Apps365 products assume the customer already has the Microsoft 365 environment needed for the workflow. Helpdesk 365 documentation says it works with existing Microsoft 365 Business or Enterprise licenses and does not require additional Microsoft licensing for the helpdesk itself, while Helpdesk 365 subscriptions are based on the admins, supervisors, and agents who manage the system. Other modules may depend on Microsoft services such as SharePoint, Teams, Outlook, Planner, Word, Power Automate, Power BI, Power Apps, DocuSign, Adobe Sign, or Copilot, so buyers should verify their Microsoft licensing before assuming every integration is already covered.
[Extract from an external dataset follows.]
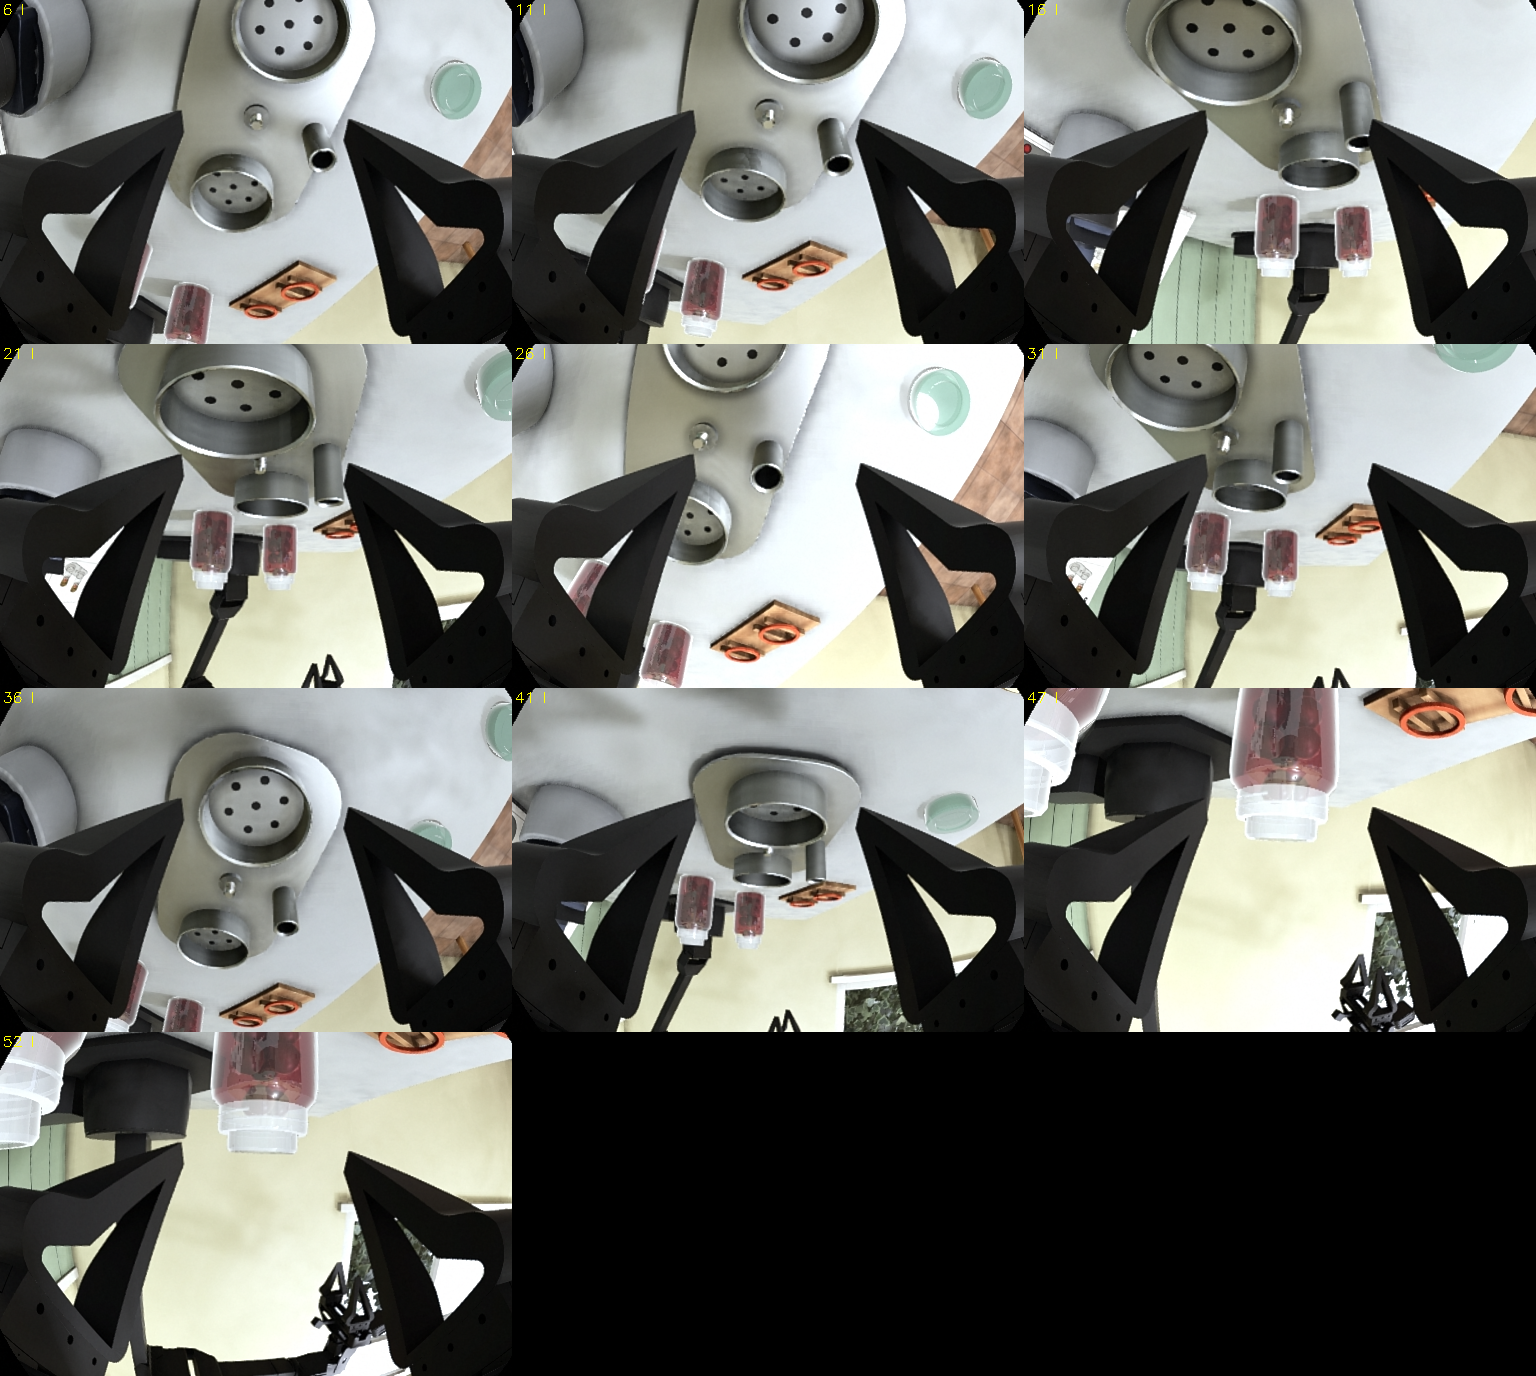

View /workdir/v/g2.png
Apps365 is useful for Microsoft 365-based HR workflows when the buyer wants onboarding, directory, timesheet, time-off, recruitment, LMS, expense, and performance processes to run around SharePoint and Teams. Employee Onboarding 365 documents role-based tasks, reminders, checklists, document storage, Teams notifications, Outlook reminders, remote onboarding support, dashboards, and Copilot support. Employee Directory 365 focuses on Microsoft 365 employee search, profile cards, org charts, and directory visibility. It is less ideal if the buyer needs a full standalone HRIS that replaces payroll, benefits, compliance, and core employee records.
Apps365 is not ideal for companies that are not committed to Microsoft 365, because the suite’s strongest value comes from SharePoint, Teams, Outlook, Planner, Word, Azure, and AppSource alignment. It is also not the cleanest fit for buyers who want one consolidated platform with one bundle price across HR, ITSM, CLM, tasks, assets, and operations. Each Apps365 module should be evaluated separately. A team that wants deep standalone ITSM, HRIS, CLM, or workflow functionality outside Microsoft 365 may be better served by a dedicated platform in that category.